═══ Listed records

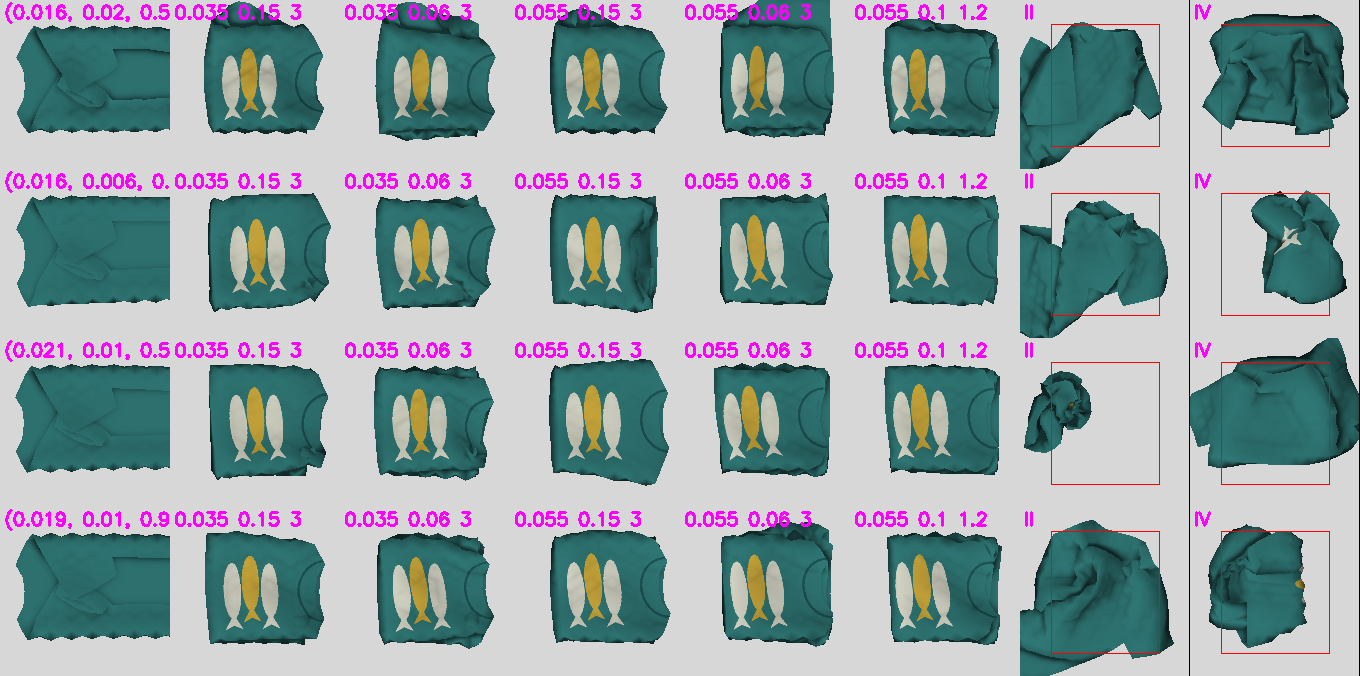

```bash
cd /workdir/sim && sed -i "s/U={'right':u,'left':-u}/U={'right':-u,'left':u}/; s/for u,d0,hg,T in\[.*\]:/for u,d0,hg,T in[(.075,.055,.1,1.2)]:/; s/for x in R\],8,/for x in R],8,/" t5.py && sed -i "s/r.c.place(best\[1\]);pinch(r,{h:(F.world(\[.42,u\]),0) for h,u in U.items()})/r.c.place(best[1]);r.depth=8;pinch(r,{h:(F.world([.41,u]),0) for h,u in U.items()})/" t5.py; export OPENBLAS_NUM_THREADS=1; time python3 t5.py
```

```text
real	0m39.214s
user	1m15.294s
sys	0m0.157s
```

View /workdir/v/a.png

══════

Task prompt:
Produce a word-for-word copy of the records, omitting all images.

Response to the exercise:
```bash
cd /workdir/sim && sed -i "s/U={'right':u,'left':-u}/U={'right':-u,'left':u}/; s/for u,d0,hg,T in\[.*\]:/for u,d0,hg,T in[(.075,.055,.1,1.2)]:/; s/for x in R\],8,/for x in R],8,/" t5.py && sed -i "s/r.c.place(best\[1\]);pinch(r,{h:(F.world(\[.42,u\]),0) for h,u in U.items()})/r.c.place(best[1]);r.depth=8;pinch(r,{h:(F.world([.41,u]),0) for h,u in U.items()})/" t5.py; export OPENBLAS_NUM_THREADS=1; time python3 t5.py
```

```text
real	0m39.214s
user	1m15.294s
sys	0m0.157s
```

View /workdir/v/a.png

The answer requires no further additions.